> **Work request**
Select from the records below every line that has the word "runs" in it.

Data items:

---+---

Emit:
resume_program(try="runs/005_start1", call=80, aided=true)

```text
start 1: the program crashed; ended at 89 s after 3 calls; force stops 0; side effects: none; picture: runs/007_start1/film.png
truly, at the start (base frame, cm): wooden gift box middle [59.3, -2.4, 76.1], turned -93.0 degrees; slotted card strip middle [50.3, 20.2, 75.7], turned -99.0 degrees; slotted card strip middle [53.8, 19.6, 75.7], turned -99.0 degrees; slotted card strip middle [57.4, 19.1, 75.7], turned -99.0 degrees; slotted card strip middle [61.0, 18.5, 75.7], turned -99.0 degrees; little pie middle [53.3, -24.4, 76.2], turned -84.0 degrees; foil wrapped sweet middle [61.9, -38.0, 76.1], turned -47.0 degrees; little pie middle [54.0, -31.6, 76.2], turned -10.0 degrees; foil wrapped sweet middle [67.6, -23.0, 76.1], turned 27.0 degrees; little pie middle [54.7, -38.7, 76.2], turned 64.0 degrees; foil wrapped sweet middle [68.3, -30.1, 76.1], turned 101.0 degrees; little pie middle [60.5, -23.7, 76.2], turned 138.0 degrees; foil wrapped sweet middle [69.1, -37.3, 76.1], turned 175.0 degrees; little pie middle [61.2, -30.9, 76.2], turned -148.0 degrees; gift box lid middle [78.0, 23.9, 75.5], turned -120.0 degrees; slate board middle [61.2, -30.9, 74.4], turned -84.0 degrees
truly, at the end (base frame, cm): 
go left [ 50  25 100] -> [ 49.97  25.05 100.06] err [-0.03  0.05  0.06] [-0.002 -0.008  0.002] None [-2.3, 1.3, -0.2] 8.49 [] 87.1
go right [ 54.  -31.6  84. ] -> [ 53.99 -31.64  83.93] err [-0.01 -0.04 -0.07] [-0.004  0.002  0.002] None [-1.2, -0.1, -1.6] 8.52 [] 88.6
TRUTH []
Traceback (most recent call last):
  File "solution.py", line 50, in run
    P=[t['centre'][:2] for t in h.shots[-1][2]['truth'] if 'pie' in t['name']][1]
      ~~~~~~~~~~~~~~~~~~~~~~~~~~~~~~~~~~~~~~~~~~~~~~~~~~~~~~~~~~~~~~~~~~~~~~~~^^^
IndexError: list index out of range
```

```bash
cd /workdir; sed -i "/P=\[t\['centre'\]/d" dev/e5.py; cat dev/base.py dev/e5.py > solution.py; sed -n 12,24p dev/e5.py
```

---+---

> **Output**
resume_program(try="runs/005_start1", call=80, aided=true)
start 1: the program crashed; ended at 89 s after 3 calls; force stops 0; side effects: none; picture: runs/007_start1/film.png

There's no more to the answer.